鮎川で鮭遡上中 2

 08,2008 10:27
sake2.jpg鮭の観察も日々を重ねると、川底の様子が変ってきました。産卵が終わって死んだ魚の姿が見えだしたのです。産卵後の鮭は流石のカラスも食べませんから、川には役目を終えた魚があちらこちらに散乱しています。

鮭の卵は鳥の卵のように殻に保護されていませんから色々な不都合があります。太陽からの紫外線もそのひとつ。紫外線は露出した受精卵の成長を妨げようとします。そこで卵はこの紫外線の攻撃から逃れる為に、親から譲り受けた赤い色素で対抗します。

元はと言えばこの親鮭の体に有った赤い色素は、抗酸化作用の効果があるので、それを譲り受けた卵も抗酸化作用を受け継ぐことになり、それで受精卵は紫外線をガードする見えない殻を作ることが出来るのです。

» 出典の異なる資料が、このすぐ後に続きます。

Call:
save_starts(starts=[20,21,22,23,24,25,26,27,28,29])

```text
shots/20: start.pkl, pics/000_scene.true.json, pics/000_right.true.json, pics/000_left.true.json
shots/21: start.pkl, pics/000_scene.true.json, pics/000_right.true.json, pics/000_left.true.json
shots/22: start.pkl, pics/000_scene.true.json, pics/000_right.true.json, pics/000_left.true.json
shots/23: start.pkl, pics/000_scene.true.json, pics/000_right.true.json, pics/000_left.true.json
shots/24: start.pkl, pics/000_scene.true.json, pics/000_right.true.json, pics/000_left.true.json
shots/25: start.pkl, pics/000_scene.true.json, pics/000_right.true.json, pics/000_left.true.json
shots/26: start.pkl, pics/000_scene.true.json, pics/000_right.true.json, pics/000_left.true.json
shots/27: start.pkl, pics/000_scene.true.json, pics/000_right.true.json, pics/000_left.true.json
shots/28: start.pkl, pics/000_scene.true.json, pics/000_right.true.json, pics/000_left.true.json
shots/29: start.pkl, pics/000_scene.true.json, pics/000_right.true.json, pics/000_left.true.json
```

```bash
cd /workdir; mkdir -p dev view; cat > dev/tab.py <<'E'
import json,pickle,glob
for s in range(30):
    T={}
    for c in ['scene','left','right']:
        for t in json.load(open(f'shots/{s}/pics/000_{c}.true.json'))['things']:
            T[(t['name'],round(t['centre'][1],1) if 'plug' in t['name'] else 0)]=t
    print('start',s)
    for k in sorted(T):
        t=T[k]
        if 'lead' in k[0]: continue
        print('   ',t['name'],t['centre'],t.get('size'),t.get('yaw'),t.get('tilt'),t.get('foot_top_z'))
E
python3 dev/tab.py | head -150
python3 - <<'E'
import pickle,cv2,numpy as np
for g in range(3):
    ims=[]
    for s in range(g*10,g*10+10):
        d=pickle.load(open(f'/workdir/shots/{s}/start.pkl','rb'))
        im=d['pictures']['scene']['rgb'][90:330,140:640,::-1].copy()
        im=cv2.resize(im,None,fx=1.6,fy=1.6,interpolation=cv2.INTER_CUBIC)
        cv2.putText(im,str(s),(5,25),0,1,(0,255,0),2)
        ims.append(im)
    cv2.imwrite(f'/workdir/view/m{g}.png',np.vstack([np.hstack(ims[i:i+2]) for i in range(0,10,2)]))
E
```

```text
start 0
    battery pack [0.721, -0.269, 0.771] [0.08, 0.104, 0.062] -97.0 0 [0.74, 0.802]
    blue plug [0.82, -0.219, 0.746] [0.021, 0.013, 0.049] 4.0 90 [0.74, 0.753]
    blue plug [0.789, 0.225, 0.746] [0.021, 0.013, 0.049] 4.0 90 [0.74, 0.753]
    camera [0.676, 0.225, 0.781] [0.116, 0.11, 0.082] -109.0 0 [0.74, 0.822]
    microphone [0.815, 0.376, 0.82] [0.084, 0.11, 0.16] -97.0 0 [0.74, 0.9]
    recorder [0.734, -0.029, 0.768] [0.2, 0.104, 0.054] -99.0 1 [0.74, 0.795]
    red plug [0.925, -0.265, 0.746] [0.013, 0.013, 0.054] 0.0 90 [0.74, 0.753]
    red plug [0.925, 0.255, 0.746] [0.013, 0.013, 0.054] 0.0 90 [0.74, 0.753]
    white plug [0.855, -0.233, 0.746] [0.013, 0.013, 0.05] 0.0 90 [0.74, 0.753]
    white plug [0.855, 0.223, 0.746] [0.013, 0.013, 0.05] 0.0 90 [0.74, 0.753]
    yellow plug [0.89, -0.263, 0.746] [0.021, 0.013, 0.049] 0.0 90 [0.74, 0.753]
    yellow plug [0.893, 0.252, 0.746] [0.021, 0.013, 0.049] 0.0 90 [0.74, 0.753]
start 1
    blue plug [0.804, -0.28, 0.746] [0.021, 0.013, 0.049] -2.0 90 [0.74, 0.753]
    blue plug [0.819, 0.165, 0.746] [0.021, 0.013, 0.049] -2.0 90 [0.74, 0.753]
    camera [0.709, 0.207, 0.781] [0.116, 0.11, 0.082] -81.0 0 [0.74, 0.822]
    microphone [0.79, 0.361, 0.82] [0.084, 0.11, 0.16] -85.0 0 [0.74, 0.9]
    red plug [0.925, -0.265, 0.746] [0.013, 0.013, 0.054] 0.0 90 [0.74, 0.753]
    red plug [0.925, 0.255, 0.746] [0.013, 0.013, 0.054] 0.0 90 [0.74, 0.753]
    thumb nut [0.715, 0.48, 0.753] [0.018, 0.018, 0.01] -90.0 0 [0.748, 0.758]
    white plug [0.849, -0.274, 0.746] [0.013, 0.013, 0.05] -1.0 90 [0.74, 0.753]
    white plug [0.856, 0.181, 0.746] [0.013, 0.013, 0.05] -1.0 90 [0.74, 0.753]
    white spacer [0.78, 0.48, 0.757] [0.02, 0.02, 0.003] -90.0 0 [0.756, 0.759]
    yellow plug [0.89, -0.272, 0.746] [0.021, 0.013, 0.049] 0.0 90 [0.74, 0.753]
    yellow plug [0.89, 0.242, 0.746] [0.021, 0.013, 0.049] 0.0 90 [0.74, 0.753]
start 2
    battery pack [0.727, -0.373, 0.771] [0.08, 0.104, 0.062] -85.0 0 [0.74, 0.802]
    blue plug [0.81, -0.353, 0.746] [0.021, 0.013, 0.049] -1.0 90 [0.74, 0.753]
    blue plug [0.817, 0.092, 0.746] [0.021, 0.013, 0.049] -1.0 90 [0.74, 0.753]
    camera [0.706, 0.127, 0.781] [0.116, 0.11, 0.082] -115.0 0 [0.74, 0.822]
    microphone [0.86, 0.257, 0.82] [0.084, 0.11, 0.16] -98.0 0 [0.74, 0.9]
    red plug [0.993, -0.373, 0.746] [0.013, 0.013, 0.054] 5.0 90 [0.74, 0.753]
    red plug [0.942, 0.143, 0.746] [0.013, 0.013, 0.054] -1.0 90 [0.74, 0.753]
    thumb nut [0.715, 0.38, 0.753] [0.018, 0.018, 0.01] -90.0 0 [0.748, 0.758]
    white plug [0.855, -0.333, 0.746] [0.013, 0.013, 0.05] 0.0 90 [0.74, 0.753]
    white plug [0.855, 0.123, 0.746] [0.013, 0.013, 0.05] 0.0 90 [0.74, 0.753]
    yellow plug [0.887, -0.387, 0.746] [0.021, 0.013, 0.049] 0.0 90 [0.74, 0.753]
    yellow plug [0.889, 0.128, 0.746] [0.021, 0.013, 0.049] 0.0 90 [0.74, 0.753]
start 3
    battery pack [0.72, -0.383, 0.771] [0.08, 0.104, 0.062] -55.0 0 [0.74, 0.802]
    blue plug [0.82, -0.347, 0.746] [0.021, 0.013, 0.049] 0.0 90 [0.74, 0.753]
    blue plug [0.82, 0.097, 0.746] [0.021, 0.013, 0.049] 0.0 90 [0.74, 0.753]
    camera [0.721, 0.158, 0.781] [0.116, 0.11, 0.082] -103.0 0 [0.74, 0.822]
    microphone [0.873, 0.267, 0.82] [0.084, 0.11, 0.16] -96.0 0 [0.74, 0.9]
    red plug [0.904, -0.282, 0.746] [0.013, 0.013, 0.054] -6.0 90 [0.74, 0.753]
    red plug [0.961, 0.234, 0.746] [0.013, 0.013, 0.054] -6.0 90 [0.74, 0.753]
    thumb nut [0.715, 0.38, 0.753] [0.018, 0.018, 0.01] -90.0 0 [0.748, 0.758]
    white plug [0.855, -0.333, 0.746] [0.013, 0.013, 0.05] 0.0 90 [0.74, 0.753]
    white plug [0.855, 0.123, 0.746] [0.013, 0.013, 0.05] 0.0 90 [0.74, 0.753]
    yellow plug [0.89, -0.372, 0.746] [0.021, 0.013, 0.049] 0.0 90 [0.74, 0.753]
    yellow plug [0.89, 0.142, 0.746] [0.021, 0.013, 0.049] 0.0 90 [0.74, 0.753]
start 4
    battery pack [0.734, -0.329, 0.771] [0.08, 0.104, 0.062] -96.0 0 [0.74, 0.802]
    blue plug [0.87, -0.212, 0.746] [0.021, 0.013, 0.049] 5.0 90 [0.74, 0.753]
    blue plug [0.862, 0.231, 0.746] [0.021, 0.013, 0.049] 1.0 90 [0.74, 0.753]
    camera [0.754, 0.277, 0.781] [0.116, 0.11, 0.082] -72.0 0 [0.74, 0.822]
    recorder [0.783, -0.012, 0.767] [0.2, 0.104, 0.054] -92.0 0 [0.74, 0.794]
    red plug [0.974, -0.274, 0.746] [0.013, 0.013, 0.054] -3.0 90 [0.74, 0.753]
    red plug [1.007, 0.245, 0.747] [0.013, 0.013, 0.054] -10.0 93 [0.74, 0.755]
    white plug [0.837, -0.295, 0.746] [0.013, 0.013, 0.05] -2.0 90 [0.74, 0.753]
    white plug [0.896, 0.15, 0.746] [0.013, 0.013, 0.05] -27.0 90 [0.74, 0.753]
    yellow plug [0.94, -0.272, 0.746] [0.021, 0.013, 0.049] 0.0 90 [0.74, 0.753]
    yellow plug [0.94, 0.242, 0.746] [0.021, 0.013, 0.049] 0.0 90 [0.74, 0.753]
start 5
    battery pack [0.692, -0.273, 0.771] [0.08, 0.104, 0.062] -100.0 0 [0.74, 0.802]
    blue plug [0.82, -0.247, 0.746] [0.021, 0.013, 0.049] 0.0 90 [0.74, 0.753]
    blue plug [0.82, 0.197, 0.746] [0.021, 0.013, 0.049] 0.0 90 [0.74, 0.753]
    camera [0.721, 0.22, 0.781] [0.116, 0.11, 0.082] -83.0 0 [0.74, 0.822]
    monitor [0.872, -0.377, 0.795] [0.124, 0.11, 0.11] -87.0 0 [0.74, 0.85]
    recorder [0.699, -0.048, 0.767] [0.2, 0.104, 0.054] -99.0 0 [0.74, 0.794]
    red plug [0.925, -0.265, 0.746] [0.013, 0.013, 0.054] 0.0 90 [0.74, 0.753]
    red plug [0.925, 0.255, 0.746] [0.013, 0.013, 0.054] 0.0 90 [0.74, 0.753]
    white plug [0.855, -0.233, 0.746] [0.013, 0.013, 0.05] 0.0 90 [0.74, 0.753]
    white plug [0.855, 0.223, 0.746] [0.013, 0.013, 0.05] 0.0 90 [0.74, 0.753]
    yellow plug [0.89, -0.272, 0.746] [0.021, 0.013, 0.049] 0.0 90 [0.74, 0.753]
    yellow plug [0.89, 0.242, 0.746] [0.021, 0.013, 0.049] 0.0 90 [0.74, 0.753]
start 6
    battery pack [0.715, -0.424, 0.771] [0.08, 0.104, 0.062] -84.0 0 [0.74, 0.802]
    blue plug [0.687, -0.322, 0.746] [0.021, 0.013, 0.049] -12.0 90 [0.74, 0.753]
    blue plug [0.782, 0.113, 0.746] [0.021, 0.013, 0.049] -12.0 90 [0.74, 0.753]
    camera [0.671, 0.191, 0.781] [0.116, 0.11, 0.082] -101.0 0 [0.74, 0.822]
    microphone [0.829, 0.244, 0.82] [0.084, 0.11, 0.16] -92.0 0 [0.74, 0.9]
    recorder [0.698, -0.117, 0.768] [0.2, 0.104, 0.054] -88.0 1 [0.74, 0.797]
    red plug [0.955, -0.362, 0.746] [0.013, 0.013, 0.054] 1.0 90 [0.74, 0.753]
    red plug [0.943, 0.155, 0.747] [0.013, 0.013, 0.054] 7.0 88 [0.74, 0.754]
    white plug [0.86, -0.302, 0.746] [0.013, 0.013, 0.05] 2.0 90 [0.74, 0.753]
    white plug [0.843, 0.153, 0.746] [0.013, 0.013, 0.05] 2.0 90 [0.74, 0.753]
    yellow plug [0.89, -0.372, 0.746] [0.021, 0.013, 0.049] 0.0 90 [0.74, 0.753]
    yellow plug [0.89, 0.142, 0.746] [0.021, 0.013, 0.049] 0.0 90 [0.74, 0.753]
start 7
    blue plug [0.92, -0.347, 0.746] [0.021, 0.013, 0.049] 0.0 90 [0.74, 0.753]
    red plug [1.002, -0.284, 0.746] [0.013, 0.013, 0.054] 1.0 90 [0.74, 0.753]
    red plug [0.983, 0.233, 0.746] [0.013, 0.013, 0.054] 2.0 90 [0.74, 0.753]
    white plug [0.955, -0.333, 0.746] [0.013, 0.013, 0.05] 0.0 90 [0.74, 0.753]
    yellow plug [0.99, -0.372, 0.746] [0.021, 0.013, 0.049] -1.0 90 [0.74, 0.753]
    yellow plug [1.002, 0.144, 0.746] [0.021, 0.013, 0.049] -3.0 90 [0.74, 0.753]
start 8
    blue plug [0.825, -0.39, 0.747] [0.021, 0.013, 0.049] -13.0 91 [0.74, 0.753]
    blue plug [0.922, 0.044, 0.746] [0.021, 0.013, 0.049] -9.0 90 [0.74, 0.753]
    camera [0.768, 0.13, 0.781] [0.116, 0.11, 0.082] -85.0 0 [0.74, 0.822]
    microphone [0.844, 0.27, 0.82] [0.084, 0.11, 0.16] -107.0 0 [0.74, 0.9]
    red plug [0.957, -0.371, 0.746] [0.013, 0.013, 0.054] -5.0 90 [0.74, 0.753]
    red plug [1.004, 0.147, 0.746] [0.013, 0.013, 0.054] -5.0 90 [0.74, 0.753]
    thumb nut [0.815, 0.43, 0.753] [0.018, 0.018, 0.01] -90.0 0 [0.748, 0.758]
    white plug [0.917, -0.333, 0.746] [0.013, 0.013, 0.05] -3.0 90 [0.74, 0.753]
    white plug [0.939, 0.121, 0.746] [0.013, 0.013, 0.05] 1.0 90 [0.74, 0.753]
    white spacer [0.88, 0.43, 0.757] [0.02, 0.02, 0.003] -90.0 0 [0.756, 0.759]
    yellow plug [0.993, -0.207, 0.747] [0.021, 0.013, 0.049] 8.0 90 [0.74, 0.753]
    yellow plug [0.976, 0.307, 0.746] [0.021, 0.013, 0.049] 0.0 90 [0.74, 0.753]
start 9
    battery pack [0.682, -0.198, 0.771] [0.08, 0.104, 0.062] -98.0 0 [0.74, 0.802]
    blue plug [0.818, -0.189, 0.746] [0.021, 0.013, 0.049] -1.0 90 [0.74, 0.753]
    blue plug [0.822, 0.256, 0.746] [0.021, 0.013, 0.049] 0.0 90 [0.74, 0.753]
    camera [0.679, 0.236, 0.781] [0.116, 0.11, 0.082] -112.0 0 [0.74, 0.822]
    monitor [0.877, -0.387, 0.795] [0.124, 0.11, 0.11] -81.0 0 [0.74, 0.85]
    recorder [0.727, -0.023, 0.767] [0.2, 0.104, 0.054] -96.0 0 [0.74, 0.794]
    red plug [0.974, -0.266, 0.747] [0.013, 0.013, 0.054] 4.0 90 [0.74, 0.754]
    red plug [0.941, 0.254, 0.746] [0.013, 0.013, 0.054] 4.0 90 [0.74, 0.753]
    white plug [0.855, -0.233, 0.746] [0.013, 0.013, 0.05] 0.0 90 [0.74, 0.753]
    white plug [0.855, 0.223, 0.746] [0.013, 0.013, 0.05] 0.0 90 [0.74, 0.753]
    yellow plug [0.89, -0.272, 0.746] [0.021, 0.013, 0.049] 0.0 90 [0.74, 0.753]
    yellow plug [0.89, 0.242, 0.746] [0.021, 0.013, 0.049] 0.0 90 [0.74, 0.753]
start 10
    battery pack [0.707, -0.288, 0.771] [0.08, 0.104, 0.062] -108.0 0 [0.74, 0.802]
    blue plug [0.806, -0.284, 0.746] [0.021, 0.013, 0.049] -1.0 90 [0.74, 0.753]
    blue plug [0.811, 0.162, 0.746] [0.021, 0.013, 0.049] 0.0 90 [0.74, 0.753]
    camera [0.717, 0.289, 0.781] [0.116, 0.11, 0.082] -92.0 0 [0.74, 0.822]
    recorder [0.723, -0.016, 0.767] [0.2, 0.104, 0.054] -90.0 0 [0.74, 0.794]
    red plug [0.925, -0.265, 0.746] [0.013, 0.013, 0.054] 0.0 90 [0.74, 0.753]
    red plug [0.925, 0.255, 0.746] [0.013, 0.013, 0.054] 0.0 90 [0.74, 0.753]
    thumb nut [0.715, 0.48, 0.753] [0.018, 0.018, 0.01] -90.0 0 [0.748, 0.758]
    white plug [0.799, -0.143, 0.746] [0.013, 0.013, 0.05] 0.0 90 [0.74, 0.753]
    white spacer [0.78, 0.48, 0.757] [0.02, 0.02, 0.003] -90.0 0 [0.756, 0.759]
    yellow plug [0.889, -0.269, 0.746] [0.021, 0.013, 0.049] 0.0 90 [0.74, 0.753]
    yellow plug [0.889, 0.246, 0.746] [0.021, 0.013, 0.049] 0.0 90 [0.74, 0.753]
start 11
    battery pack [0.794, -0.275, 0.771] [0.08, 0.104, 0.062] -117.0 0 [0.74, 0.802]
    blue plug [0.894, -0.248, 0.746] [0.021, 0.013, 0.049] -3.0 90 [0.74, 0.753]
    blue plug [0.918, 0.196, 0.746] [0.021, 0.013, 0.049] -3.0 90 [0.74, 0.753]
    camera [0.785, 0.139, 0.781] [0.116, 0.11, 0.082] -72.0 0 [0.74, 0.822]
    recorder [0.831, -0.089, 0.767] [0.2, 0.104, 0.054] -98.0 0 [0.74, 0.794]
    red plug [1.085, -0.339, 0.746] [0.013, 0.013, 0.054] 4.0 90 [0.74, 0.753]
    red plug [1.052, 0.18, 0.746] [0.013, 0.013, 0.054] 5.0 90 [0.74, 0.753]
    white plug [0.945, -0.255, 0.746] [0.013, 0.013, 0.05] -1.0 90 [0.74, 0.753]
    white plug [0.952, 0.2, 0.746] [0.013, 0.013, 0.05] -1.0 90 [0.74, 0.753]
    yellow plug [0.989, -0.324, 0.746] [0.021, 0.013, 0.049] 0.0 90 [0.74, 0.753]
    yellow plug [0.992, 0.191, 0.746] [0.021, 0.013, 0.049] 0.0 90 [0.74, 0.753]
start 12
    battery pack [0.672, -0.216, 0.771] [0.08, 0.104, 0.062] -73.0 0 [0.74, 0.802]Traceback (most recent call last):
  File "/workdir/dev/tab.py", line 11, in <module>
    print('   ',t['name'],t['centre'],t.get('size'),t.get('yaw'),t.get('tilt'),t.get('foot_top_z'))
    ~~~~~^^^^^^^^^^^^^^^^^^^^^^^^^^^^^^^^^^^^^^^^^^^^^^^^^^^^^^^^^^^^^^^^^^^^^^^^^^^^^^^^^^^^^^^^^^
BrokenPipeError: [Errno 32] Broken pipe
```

命の綱の赤い色素を卵に移し変え、遡上でぼろぼろになり、更に産卵でエネルギーを出し切った親鮭は役目を終えて、一生を終える訳でありますが、まあこれは100%本能で行っている訳で、人間的な感情移入をする必要もないのですが、やはり同情する心が出ないことも有りません。

まあそんな話をやろっこにかいつまんで話すと、概ね理解した様子なのですが、更に応用して『じゃあ お母さんも死んじゃうの?』と聞いてきた。(たしかに疑問が発生するし筋道は間違っていないが・・)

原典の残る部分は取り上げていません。